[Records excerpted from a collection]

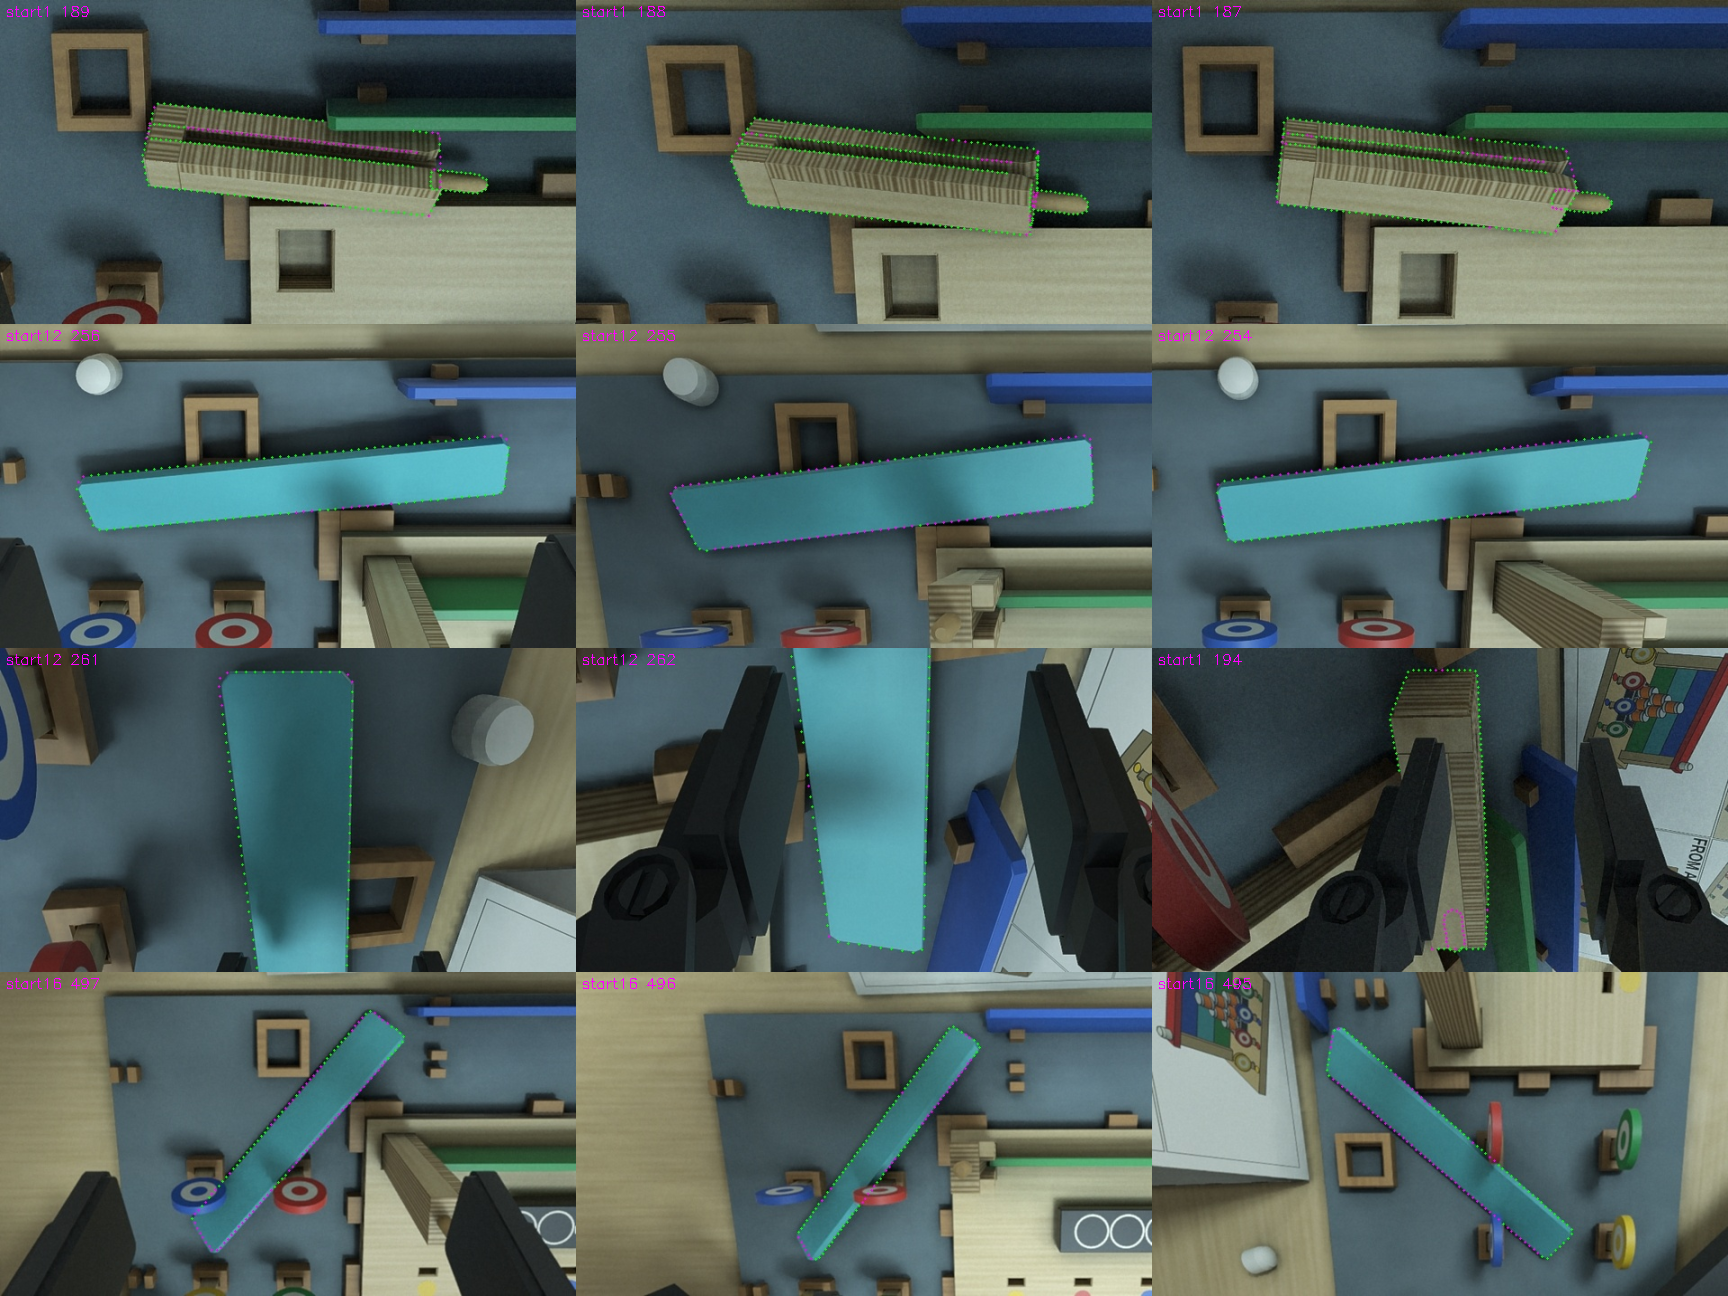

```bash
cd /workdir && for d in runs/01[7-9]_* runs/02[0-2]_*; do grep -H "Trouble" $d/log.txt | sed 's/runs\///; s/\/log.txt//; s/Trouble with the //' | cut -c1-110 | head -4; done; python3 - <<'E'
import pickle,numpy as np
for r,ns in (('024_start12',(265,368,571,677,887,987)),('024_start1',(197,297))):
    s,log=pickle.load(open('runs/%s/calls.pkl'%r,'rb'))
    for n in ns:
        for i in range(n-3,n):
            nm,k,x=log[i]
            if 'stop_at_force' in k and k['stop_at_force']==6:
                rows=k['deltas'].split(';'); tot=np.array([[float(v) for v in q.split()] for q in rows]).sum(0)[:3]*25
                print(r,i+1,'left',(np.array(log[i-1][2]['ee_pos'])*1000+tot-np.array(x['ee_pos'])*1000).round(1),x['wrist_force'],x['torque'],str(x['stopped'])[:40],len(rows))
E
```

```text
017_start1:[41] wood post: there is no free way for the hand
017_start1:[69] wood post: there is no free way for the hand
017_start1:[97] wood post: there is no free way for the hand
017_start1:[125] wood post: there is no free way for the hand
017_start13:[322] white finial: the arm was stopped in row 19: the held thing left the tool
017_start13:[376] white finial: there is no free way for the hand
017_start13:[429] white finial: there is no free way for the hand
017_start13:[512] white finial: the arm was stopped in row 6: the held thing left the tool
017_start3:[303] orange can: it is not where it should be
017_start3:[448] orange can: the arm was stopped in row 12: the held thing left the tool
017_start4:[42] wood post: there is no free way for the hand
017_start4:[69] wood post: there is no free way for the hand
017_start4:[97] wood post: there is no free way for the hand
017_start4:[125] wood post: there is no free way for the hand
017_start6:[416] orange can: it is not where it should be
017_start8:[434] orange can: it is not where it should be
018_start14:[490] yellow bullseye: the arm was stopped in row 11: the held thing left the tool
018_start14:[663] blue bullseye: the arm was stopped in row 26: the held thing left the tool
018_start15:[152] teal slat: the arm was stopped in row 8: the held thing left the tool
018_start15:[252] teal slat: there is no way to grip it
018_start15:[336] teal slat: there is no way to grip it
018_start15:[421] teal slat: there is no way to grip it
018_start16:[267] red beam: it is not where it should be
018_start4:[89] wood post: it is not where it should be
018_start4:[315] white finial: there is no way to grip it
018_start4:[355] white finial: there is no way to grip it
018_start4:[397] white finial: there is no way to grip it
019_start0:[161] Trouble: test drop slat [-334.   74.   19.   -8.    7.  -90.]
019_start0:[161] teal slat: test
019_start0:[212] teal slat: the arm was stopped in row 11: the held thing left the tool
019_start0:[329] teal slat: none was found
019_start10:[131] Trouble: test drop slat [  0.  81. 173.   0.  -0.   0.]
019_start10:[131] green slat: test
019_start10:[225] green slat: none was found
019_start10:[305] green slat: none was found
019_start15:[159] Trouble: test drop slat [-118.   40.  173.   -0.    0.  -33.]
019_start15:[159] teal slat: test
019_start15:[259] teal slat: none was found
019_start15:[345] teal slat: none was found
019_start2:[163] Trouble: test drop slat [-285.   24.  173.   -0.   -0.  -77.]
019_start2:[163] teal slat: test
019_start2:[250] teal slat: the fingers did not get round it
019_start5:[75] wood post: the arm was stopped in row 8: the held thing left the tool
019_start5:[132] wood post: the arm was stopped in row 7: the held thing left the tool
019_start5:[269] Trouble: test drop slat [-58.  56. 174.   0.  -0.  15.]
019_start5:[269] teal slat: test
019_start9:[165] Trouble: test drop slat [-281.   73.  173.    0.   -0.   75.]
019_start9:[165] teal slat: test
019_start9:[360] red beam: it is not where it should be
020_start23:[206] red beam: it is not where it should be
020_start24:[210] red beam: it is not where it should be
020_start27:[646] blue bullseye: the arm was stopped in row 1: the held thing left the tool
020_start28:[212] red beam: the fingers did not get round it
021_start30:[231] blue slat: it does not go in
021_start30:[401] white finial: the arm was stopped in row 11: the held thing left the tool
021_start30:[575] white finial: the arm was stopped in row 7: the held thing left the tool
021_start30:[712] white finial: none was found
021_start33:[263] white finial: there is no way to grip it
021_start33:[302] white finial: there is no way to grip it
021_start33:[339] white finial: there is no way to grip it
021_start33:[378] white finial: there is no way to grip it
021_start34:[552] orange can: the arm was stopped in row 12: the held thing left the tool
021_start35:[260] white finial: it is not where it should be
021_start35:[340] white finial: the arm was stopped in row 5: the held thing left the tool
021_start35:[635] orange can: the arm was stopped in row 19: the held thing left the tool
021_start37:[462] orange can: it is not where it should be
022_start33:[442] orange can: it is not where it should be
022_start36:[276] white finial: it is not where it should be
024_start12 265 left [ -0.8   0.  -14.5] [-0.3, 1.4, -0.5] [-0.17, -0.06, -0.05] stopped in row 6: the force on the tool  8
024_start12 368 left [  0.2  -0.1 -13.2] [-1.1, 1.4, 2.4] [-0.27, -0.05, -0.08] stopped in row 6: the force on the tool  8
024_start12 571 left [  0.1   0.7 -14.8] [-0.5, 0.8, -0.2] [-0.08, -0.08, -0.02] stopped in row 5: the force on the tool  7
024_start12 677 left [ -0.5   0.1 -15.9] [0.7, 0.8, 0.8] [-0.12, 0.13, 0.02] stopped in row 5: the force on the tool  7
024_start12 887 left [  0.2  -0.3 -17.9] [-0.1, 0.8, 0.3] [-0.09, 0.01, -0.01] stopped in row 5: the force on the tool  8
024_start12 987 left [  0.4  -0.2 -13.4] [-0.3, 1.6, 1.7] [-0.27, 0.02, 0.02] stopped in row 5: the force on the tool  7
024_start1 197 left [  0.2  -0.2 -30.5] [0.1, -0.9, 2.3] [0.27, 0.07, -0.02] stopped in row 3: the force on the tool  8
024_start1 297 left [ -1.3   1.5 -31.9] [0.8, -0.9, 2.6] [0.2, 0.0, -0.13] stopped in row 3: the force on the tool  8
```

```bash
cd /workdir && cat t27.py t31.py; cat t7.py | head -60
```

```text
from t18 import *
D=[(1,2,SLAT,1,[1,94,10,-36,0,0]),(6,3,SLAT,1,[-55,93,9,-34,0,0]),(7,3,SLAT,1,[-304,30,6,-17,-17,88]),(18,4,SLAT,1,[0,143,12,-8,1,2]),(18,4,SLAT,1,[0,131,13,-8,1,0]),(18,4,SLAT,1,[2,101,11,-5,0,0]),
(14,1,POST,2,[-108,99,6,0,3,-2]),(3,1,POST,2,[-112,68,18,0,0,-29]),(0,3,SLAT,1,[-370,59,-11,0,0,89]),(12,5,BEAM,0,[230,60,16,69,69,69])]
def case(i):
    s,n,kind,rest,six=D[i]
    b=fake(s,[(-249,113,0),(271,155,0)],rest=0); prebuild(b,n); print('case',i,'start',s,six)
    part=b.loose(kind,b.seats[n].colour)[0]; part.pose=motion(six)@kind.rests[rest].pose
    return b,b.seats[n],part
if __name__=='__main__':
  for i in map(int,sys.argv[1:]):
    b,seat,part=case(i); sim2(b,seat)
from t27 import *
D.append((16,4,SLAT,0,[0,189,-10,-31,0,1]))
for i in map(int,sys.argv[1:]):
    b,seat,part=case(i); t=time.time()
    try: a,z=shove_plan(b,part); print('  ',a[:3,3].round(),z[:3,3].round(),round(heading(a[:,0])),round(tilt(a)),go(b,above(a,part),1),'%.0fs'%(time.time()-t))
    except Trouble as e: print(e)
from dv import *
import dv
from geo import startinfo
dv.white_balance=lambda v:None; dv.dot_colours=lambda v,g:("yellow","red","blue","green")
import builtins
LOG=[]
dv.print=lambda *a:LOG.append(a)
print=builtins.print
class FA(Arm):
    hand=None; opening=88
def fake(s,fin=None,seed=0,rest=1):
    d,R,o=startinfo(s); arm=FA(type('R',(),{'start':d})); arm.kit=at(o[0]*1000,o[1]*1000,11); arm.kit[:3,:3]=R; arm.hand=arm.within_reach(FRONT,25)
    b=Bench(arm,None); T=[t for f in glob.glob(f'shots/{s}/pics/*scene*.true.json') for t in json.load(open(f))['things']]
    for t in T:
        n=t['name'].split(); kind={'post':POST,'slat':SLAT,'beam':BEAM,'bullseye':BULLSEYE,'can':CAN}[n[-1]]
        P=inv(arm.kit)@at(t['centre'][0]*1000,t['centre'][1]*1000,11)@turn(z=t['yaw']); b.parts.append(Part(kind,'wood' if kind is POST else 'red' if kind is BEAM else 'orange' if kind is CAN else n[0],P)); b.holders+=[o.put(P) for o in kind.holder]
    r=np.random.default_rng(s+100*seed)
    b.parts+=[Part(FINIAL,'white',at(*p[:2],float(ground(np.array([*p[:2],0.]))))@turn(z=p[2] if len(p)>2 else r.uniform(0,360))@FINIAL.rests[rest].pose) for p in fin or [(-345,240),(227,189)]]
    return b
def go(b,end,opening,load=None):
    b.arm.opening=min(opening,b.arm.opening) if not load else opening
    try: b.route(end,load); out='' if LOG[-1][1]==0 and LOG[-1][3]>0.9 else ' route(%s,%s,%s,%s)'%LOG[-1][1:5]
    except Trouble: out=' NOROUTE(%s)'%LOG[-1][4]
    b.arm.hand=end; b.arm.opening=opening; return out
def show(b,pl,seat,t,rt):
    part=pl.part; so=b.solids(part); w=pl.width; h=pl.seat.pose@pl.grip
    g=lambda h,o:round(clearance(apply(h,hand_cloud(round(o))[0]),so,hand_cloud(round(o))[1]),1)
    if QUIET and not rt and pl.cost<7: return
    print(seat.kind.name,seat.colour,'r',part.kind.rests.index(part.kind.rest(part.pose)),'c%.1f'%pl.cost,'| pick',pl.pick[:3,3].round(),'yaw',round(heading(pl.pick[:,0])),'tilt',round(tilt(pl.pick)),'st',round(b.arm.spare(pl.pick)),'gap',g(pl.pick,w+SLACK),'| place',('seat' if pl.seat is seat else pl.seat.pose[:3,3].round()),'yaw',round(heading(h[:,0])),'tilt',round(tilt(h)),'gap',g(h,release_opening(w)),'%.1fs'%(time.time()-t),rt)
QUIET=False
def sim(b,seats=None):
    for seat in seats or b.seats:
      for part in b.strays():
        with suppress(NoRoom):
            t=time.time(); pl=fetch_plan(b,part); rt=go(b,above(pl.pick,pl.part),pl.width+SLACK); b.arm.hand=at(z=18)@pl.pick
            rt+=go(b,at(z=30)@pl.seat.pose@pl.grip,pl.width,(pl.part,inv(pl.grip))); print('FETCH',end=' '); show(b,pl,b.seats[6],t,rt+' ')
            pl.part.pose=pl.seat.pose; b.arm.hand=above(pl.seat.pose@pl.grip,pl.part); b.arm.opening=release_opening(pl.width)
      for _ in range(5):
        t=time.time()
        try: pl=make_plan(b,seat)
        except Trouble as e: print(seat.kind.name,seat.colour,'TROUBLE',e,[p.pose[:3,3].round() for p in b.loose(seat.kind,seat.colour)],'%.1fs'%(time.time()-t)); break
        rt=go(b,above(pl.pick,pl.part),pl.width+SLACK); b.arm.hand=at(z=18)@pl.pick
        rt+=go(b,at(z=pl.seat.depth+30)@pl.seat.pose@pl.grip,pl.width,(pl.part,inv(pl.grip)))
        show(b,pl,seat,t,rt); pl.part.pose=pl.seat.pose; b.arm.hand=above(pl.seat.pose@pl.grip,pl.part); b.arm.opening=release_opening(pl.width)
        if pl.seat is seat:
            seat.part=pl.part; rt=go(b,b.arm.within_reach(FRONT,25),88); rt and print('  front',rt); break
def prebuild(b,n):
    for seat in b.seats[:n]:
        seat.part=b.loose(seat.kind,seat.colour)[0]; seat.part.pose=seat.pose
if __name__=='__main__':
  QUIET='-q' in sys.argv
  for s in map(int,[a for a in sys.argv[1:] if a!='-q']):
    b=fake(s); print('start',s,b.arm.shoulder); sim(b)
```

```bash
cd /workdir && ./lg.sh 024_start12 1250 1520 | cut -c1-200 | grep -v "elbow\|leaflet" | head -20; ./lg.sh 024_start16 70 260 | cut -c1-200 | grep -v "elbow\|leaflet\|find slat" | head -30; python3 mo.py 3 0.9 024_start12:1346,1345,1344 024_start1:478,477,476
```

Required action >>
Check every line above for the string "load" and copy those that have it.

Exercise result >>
    s,log=pickle.load(open('runs/%s/calls.pkl'%r,'rb'))
    b=Bench(arm,None); T=[t for f in glob.glob(f'shots/{s}/pics/*scene*.true.json') for t in json.load(open(f))['things']]
def go(b,end,opening,load=None):
    b.arm.opening=min(opening,b.arm.opening) if not load else opening
    try: b.route(end,load); out='' if LOG[-1][1]==0 and LOG[-1][3]>0.9 else ' route(%s,%s,%s,%s)'%LOG[-1][1:5]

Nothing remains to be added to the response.